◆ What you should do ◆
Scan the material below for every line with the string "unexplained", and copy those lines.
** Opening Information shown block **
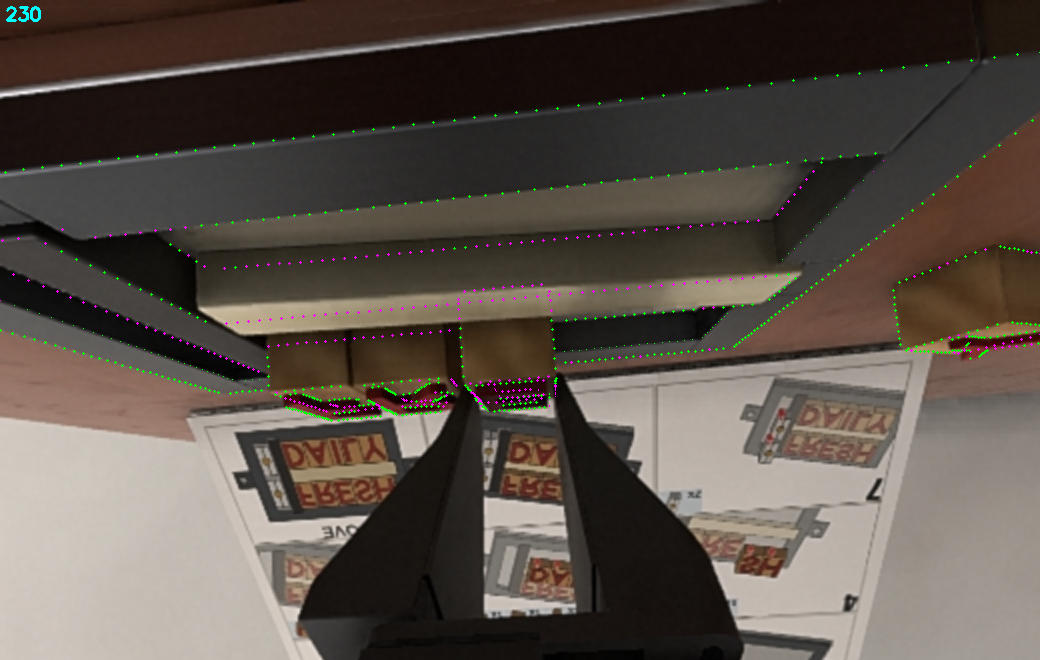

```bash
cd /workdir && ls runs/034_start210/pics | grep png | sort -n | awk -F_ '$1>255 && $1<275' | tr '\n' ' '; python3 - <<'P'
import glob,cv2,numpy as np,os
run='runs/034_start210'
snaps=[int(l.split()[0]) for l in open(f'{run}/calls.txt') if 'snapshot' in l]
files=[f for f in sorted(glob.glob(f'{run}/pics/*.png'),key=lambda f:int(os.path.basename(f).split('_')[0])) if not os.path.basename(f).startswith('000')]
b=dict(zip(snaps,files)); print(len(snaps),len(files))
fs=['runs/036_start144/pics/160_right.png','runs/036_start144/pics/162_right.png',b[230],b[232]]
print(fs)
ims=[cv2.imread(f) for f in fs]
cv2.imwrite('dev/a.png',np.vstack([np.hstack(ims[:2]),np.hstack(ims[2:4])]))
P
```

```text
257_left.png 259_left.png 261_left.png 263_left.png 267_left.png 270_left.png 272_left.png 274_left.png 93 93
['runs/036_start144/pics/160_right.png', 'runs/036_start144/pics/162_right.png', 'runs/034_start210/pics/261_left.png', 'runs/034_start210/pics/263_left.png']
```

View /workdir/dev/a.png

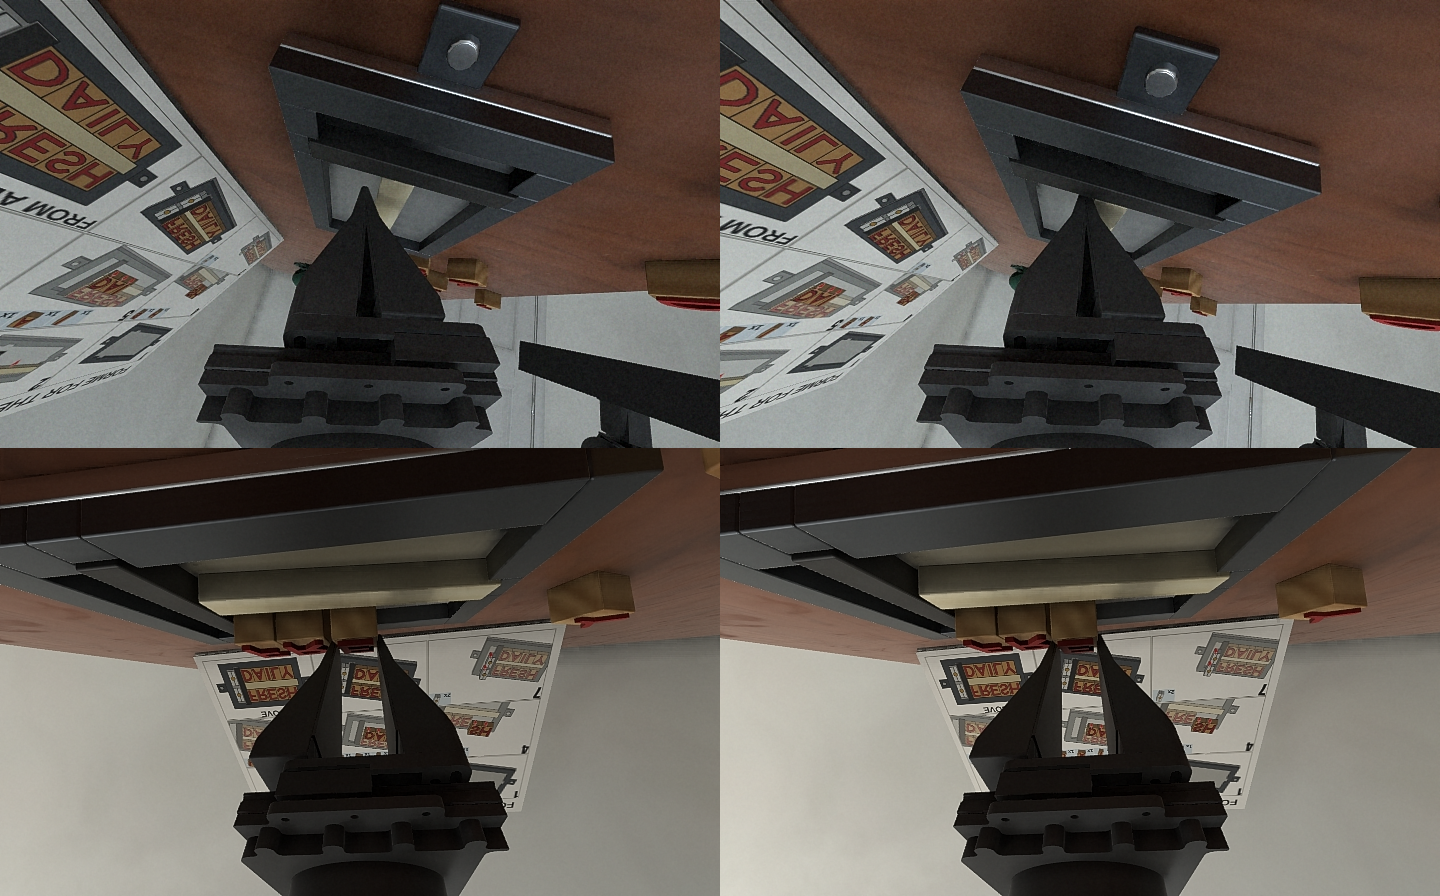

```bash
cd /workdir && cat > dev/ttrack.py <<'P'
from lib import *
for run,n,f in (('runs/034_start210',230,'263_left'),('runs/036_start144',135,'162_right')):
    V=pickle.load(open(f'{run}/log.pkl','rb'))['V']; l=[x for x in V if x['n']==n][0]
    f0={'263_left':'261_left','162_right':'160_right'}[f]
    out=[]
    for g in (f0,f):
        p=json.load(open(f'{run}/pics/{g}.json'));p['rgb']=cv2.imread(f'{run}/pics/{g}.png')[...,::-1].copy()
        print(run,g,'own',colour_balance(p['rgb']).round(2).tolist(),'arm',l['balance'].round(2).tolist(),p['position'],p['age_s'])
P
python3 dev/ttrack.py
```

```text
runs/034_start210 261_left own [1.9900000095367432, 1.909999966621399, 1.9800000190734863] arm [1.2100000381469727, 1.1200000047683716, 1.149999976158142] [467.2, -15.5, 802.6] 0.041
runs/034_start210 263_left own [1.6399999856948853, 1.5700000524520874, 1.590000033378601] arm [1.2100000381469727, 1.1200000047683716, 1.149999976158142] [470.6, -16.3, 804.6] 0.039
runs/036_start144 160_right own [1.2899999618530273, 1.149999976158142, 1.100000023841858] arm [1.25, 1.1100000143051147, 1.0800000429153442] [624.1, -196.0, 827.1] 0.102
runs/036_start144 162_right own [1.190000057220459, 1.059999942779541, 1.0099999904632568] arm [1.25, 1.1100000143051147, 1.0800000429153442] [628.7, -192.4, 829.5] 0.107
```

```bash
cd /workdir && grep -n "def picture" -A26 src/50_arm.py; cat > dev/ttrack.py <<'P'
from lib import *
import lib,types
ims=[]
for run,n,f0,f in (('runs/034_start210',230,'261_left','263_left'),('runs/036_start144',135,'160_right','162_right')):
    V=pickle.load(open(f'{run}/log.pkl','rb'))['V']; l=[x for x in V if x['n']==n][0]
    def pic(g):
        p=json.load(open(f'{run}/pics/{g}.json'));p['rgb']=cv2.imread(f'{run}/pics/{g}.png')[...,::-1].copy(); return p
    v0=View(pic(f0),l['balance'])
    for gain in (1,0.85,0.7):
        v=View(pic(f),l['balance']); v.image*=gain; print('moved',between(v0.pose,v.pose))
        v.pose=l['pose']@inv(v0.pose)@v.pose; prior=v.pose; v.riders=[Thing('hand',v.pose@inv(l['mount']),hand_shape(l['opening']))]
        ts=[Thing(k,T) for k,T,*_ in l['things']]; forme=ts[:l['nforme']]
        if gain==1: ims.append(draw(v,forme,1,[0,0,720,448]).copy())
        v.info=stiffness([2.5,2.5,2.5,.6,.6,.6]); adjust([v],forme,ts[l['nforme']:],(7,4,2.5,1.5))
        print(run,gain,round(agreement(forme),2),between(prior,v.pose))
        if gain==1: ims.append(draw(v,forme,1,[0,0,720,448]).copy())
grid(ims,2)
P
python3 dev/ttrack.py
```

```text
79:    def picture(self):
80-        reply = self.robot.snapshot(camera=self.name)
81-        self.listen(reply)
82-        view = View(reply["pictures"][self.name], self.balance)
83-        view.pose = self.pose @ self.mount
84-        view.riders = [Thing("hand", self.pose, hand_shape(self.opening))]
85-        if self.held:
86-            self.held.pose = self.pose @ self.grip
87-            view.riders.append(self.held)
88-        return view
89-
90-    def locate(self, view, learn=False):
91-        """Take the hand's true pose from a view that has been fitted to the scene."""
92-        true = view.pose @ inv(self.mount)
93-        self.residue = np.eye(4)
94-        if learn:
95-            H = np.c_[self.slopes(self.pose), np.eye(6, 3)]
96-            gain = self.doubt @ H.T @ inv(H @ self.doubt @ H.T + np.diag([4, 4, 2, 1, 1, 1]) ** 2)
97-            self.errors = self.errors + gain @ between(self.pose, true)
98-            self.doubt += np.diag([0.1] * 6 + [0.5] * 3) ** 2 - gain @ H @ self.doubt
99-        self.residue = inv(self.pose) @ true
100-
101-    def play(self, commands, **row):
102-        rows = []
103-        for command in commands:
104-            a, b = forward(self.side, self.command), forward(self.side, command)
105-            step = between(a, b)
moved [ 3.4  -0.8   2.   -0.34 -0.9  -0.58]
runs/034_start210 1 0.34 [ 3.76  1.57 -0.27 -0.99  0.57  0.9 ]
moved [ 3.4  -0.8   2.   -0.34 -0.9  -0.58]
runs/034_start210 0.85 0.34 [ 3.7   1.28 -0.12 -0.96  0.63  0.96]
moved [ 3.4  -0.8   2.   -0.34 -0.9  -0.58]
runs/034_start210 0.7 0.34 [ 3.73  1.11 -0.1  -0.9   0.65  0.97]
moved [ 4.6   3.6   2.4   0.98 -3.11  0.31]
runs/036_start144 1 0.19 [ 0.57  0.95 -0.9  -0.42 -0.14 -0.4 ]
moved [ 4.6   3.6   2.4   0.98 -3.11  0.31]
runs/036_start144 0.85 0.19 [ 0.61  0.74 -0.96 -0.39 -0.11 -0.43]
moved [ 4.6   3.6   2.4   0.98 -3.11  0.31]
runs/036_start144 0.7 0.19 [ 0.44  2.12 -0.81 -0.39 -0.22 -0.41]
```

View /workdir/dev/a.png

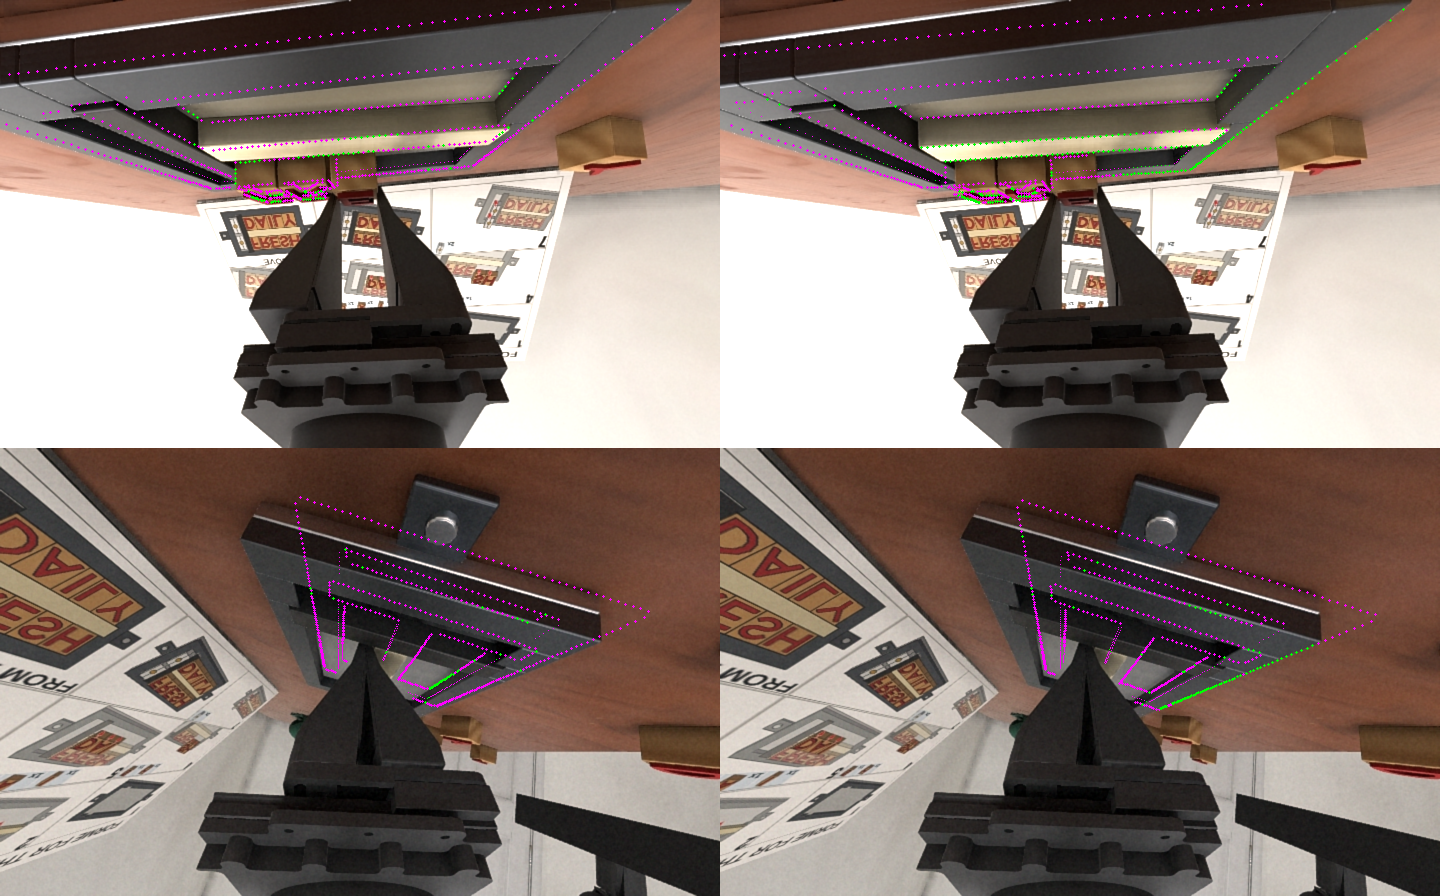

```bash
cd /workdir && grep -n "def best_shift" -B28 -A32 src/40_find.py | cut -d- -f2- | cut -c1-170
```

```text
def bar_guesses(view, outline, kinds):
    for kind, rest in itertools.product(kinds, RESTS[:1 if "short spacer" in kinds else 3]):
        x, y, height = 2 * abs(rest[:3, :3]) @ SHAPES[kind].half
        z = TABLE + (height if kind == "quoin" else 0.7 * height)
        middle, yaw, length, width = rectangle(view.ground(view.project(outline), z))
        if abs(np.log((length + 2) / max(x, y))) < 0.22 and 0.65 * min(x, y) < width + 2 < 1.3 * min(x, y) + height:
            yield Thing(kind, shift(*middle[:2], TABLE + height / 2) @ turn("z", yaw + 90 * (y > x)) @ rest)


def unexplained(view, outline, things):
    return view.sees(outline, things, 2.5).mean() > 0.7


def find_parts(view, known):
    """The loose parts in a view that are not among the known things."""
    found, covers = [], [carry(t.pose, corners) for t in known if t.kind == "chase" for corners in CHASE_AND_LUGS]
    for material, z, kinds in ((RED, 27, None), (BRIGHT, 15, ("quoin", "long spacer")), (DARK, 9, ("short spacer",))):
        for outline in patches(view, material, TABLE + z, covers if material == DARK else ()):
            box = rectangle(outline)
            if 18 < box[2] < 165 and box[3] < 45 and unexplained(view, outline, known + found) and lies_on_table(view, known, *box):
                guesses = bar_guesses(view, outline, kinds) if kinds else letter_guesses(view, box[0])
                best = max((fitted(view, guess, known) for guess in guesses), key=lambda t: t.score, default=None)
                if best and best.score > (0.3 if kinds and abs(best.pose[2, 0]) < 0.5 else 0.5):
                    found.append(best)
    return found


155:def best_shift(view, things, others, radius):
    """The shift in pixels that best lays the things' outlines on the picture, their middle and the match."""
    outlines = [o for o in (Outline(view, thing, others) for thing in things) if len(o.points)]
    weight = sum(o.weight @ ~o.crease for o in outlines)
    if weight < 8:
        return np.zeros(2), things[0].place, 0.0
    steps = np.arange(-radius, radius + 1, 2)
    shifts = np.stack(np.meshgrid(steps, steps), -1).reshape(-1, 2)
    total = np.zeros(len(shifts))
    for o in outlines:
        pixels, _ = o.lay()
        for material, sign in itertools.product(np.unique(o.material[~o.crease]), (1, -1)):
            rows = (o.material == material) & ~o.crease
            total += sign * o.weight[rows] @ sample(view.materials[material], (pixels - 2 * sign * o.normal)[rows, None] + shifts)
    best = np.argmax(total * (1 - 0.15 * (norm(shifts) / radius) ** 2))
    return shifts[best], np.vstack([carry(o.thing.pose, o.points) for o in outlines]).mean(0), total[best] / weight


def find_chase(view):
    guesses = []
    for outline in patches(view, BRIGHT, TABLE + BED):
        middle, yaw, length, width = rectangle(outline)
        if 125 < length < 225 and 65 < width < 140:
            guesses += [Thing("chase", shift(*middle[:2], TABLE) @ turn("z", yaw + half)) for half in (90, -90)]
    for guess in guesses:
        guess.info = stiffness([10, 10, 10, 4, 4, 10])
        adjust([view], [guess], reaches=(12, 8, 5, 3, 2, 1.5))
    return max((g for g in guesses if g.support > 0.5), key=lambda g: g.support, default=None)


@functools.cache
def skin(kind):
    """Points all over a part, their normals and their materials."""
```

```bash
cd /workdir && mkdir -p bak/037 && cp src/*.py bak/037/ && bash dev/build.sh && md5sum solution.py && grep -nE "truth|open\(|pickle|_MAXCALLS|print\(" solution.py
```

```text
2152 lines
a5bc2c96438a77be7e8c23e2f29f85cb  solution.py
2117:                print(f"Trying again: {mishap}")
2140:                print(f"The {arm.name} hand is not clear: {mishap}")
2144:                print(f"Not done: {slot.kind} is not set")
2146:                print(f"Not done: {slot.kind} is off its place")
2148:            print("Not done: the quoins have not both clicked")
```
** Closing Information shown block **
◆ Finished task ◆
def unexplained(view, outline, things):
            if 18 < box[2] < 165 and box[3] < 45 and unexplained(view, outline, known + found) and lies_on_table(view, known, *box):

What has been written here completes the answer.